Tuesday, February 4, 2014

How To Draw A Cat

Right now I'm working on illustrating a children's book.  One of the characters appearing on every page is a cat.  Now I can draw a cat.  Circle for the head, triangles for the ears, a cute little upside down triangle for the nose, three little whiskers on each side of the cat's little chiny-chin-chin.  But my standard little cat wasn't cutting it...and unfortunately for me, at the time I didn't have a cat around to draw from. Not that it would have helped. Have you ever tried to pose a cat?  Here, kitty-kitty, stand with one leg here and one leg there.  Angle your head to the side.  Just a little bit more.  No, don't run away.  No, I don't want you to twine around my legs, I want you to pose!  Look, cat, if you aren't going to pose you definitely can't lay on top of my work.

Do you have a cat around?  Go ahead.  Try getting it to pose.  I dare you.

So I muddled through drawing my cats in the storyboard and immediately after finishing, I set about drawing cats as part of an art-warm up.  Twenty cats before breakfast?  No problem...those Facebook, YouTube, and Pinterest "cute cat" videos and images actually counted as work!
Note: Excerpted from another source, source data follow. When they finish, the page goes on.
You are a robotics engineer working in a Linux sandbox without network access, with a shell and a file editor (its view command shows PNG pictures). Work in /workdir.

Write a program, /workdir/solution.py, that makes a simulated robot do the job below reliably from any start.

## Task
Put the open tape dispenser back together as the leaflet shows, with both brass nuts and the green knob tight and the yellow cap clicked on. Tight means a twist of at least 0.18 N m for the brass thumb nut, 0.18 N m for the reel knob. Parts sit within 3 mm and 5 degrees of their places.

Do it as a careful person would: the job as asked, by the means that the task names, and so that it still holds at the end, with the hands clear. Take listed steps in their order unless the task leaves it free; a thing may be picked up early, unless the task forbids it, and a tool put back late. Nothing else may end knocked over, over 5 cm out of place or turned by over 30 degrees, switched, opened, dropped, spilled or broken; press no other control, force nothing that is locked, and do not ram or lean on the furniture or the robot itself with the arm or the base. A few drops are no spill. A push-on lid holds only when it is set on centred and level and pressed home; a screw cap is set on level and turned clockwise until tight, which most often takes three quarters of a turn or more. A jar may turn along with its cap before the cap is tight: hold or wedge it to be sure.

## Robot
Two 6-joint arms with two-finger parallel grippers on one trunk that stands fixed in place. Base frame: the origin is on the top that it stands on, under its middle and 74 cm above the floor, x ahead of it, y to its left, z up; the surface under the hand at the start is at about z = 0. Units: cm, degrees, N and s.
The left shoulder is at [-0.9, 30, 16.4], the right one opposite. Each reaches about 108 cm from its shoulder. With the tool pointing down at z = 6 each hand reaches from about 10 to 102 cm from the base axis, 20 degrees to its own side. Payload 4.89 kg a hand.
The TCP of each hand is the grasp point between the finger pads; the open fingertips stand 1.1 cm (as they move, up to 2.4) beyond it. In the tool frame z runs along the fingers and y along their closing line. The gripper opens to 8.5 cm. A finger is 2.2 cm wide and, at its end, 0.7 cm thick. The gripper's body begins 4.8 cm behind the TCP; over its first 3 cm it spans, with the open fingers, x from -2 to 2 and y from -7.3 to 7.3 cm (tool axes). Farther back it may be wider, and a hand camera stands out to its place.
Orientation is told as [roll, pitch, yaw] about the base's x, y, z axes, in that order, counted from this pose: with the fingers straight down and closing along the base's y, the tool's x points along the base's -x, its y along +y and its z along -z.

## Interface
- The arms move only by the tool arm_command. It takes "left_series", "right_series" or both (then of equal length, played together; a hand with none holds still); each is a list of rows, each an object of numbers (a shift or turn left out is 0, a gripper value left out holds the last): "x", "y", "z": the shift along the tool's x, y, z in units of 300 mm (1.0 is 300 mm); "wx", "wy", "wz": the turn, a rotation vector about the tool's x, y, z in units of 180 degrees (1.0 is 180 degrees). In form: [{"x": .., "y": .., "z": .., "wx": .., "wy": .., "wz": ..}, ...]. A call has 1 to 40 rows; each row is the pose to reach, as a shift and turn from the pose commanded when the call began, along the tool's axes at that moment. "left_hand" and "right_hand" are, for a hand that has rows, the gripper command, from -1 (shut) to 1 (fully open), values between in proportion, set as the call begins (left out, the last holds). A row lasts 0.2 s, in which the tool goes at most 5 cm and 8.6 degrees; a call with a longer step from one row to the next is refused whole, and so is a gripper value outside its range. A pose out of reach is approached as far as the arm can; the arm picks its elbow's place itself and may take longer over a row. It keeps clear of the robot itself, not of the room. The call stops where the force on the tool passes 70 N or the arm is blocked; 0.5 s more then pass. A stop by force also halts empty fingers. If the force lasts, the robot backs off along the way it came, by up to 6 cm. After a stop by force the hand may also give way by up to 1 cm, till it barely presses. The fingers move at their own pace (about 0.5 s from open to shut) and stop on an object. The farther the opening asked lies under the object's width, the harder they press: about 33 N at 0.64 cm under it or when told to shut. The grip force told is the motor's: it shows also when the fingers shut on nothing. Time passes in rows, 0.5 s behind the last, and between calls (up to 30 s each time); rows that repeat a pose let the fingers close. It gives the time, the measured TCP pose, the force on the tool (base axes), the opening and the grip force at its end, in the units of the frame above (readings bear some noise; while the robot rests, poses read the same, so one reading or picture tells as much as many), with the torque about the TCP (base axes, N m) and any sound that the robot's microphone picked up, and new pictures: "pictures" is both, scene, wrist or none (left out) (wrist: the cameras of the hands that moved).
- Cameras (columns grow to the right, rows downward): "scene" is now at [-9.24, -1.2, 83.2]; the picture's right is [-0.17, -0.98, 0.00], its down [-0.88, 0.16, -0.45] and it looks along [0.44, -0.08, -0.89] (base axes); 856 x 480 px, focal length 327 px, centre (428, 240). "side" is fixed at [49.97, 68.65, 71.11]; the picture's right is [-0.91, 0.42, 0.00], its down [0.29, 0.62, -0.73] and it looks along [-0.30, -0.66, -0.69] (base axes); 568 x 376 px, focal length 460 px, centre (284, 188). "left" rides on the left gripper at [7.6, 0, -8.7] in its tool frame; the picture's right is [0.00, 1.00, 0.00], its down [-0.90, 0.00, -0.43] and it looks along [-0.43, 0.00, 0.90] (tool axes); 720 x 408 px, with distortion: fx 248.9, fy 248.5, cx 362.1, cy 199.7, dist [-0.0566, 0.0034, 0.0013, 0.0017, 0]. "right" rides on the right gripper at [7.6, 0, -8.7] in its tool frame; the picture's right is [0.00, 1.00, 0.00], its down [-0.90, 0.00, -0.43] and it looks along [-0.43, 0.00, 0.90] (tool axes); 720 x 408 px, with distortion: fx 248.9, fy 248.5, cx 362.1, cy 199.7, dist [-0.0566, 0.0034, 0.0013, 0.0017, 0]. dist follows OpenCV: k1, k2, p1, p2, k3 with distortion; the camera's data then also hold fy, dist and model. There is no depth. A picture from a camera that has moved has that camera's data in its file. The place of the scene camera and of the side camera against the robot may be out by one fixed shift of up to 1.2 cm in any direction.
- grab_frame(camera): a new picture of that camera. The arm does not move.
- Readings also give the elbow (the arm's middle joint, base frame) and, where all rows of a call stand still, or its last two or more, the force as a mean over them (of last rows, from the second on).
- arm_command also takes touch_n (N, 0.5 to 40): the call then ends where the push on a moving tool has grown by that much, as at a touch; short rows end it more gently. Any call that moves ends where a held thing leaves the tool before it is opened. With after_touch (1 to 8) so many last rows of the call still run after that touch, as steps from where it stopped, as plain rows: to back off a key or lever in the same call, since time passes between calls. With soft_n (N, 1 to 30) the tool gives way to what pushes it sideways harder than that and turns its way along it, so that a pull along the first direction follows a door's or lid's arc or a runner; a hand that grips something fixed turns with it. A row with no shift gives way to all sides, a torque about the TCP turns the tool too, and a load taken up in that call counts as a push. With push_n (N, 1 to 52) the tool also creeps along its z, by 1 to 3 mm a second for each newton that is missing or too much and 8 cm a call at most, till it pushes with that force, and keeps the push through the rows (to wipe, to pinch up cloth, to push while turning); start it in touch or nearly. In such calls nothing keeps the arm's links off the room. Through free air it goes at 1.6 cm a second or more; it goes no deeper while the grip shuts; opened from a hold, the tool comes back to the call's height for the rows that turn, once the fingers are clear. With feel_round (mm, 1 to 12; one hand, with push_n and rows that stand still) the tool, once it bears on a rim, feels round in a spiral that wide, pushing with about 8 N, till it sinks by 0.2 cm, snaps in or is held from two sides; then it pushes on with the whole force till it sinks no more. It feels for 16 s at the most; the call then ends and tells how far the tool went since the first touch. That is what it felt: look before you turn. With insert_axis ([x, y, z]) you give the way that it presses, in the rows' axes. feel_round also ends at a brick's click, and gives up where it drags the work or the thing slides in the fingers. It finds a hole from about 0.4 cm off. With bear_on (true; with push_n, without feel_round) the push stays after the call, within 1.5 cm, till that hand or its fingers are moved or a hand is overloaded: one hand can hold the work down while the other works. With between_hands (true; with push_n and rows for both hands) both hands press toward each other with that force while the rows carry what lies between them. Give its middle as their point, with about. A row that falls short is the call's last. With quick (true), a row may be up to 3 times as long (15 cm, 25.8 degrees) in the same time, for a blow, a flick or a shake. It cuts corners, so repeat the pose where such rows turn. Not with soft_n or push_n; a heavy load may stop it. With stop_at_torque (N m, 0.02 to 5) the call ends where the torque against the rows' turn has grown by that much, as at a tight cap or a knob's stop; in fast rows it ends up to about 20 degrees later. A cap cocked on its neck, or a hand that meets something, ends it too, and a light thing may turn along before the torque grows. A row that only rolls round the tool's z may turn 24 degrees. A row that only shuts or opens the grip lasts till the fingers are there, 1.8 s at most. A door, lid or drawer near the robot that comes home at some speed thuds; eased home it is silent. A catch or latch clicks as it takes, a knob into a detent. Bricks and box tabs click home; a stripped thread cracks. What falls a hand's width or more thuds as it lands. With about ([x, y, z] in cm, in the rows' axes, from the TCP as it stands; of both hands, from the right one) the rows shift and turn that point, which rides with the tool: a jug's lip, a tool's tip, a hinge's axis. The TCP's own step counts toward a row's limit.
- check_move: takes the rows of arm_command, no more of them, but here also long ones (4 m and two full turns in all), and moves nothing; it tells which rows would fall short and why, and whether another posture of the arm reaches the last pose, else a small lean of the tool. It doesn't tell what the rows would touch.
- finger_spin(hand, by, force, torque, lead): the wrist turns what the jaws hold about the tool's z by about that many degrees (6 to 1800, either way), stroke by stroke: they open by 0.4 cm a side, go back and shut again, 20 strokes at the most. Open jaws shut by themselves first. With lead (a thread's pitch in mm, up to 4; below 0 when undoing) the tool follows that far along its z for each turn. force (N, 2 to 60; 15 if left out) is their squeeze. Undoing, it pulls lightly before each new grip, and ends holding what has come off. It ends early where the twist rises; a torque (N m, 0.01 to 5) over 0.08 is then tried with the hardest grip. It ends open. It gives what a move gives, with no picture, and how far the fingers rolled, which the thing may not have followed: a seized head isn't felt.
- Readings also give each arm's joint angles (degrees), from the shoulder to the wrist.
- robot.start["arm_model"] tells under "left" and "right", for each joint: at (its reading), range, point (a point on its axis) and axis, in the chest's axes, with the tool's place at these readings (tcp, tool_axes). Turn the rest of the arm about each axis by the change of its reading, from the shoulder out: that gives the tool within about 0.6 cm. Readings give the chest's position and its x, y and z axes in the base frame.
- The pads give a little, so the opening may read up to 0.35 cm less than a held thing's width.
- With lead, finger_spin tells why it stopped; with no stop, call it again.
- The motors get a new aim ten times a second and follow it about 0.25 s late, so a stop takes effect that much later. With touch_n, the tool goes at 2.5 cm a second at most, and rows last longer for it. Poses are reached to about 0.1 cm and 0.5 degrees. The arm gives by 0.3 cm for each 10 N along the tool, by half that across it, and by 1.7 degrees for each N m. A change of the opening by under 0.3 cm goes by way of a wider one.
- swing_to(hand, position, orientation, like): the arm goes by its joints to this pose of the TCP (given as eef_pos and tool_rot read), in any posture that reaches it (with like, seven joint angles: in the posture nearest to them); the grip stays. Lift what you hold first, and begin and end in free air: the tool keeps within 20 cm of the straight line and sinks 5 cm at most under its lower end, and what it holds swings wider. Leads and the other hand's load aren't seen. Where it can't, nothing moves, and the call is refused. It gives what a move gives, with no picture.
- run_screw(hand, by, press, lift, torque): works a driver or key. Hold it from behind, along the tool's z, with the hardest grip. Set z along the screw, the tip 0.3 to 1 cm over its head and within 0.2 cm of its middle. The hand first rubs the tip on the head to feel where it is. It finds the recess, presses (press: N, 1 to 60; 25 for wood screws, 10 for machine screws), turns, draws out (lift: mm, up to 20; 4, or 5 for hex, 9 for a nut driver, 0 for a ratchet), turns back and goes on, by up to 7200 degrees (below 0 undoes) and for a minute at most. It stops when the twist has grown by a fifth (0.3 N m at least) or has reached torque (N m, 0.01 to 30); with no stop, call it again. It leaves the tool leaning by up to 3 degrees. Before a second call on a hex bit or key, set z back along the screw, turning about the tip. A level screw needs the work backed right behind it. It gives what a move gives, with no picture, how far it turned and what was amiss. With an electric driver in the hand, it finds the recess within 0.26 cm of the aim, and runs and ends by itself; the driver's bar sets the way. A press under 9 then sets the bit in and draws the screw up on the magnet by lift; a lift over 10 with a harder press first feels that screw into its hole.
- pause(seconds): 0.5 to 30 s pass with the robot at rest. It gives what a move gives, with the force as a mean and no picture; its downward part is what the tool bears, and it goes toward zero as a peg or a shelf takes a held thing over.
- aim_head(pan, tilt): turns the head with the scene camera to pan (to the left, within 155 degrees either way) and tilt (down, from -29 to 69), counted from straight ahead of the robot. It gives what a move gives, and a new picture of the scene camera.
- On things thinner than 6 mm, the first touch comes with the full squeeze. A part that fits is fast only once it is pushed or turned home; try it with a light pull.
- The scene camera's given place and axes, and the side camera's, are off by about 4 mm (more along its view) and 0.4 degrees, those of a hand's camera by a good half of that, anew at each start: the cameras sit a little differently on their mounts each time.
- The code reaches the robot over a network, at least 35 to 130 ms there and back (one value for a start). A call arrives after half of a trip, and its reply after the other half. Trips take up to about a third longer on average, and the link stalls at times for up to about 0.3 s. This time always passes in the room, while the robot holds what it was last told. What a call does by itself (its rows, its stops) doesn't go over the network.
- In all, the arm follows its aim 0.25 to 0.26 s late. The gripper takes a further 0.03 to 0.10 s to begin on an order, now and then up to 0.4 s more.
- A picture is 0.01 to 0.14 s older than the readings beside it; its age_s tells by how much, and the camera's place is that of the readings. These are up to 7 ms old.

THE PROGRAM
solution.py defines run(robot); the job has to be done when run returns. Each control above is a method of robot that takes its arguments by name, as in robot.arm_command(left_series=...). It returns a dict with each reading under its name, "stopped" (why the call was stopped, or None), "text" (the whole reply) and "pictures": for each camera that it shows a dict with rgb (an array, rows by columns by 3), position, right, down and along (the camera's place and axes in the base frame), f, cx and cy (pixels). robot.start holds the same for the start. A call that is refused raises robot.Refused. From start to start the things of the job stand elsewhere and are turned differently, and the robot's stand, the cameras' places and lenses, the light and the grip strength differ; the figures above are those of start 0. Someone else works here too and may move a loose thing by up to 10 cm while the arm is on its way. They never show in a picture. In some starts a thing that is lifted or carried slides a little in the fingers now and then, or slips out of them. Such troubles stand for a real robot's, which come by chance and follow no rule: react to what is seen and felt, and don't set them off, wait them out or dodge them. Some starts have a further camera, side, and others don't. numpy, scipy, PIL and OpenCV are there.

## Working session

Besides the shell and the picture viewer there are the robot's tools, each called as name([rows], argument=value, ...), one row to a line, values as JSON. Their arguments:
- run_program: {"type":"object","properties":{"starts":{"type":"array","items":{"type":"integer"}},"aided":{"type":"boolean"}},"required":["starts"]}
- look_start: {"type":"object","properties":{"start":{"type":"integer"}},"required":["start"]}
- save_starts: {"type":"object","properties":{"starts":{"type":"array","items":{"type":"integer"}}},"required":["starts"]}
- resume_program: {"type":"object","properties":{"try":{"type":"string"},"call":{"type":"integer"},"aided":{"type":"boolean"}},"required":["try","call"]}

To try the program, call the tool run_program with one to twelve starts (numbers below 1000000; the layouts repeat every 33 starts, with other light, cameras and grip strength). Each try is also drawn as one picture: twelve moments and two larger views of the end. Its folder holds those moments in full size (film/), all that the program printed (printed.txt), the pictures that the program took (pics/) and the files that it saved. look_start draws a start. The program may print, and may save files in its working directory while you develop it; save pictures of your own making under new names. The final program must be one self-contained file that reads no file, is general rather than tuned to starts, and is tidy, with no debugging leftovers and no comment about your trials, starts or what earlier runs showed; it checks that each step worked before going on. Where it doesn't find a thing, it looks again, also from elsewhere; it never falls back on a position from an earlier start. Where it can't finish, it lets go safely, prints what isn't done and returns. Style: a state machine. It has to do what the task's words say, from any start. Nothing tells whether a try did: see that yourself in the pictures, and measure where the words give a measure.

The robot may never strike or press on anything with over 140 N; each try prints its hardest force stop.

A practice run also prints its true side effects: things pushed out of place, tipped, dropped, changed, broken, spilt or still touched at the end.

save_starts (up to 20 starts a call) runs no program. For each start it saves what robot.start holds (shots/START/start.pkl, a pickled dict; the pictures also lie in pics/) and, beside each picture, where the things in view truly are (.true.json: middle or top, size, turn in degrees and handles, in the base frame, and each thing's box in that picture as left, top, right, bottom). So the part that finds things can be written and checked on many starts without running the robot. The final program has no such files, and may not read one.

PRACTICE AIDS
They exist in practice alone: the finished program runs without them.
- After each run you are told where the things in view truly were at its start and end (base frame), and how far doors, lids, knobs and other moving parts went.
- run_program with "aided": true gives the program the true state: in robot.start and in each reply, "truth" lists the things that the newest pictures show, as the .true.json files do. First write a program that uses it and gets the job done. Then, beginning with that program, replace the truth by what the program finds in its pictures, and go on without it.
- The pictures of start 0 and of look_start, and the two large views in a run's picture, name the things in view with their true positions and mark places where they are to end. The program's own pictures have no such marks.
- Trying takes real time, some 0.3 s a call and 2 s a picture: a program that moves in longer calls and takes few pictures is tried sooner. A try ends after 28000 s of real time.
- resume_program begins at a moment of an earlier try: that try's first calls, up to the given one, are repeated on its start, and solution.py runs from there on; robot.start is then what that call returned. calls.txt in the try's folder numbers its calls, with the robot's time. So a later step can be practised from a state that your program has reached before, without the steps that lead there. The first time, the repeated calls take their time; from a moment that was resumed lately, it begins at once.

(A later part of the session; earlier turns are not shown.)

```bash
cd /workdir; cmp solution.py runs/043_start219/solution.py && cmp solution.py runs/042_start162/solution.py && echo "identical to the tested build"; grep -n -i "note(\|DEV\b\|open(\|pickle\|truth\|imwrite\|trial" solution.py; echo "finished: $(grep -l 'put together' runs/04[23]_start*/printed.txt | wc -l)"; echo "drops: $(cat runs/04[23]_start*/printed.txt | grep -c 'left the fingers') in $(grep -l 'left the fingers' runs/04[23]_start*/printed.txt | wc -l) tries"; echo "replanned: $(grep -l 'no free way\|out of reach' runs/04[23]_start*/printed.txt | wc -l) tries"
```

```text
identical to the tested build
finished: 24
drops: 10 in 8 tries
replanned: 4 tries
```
But it made me think about all those moments where I've drawn a cat and people have said, "Wow! You're so talented!  I wish I could draw like that."

They didn't see me as a kid practicing diligently from "How to Draw" books.

They didn't see me redrawing lines and erasing wrong lines.

They didn't see me studying cats for the shape their bodies make standing, walking, stretching.

They didn't see the pictures of dogs, bears, and furry creatures that help me make it look easy when it comes to drawing cat fur.

They didn't see the frustration caused by my expectations for my own cat-drawing abilities rising parallel to my skills so that even as I improved, my perception of my abilities stayed the same.

They didn't see the cats that, despite all my best efforts, didn't quite turn out as expected.

They didn't see the twenty cats before breakfast.